Traversing 2-3 trees.2-3 a tree as a data structure for storing sets
There is such an implementation of 2-3 trees :
class Tree {
private:
Node * root;
char name;
}
class Node {
int value;
std::vector<int> keys;
std::vector<Node *> sons;
Node * parent;
Node(int val = 0) : value(val) , parent(nullptr) {}
friend class Tree;
};
With a pointer to the parent. It is intended for storing a set . It is necessary to implement two-place operations on sets (union, intersection , difference).
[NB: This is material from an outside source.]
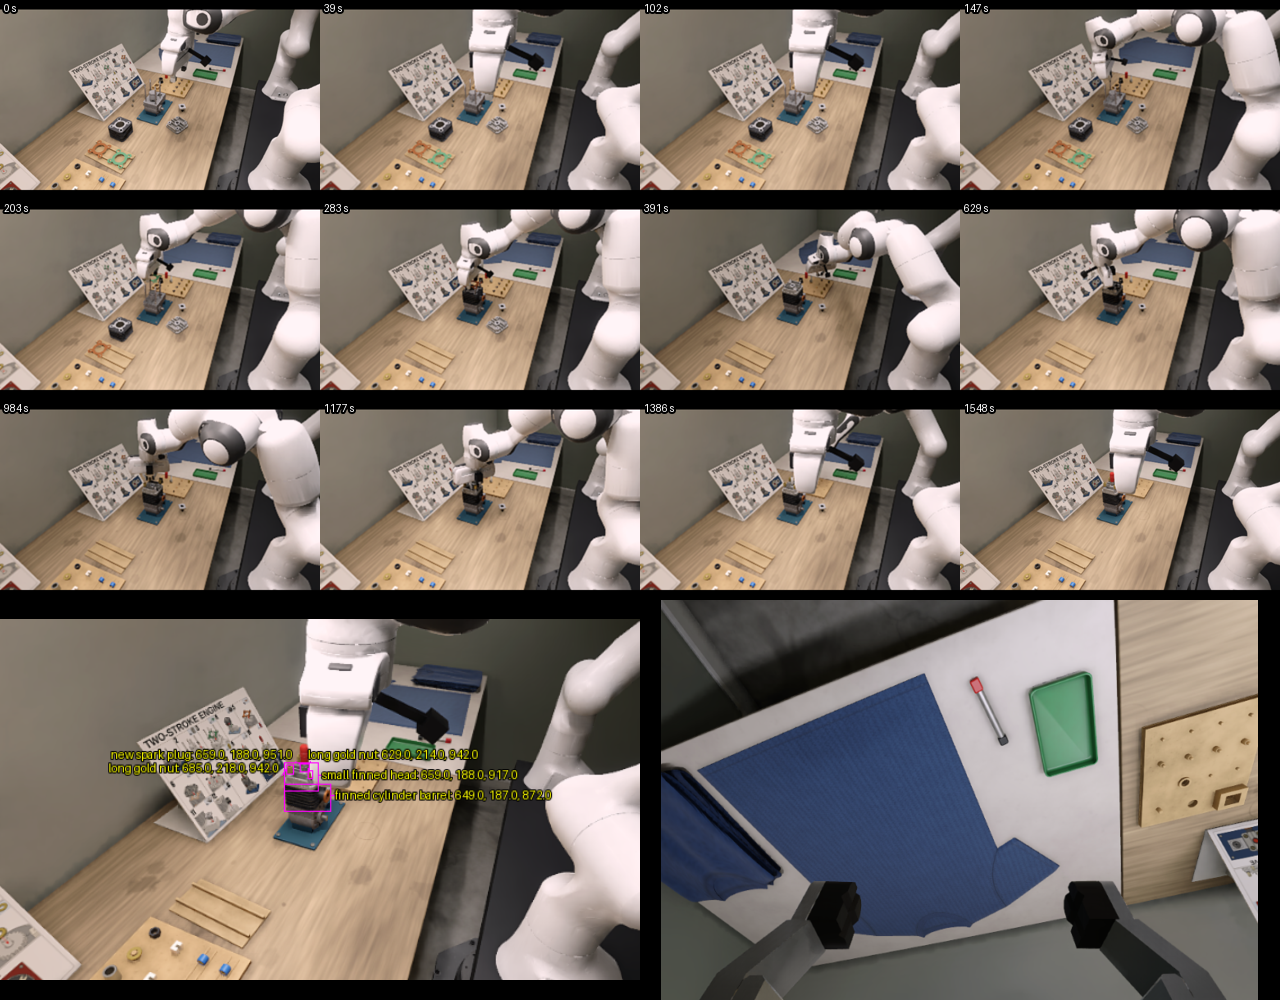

There is an idea to go around the tree (in depth) and alternately take from the leaves the values that are in the set . As soon as the value is taken, the leaf is removed and the value in the leaf is added to the first tree (this is for joining, for other operations it is the same) . Only now there is a problem with traversing the tree, please help with the description of the algorithm .
1 answers
Yes, you're right, a deep crawl is fine. As an example, I will write a search of vertices in depth (sometimes this tree traversal is called LR-traversal, i.e. left-right-traversal):
class Tree {
private:
Node * root;
char name;
}
class Node {
int value;
std::vector<int> keys;
std::vector<Node *> sons;
Node * parent;
Node(int val = 0) : value(val) , parent(nullptr) {}
friend class Tree;
void DFS(Node* current);
};
void LRSearch(Node* current) {
//do smth if leaf
for (i = 0; i < this.sons.lenght(); ++i) { // Перебор прямых потомков
//do smth
LRSearch(this.sons[i]);
}
}
The idea of this traversal is that we iterate through all the direct descendants of the vertex and go to each of them. For each child, we run a search of all its direct descendants. And so on. If we end up in a leaf, nothing will happen, since the list of direct descendants is empty, which means that we not going into the loop.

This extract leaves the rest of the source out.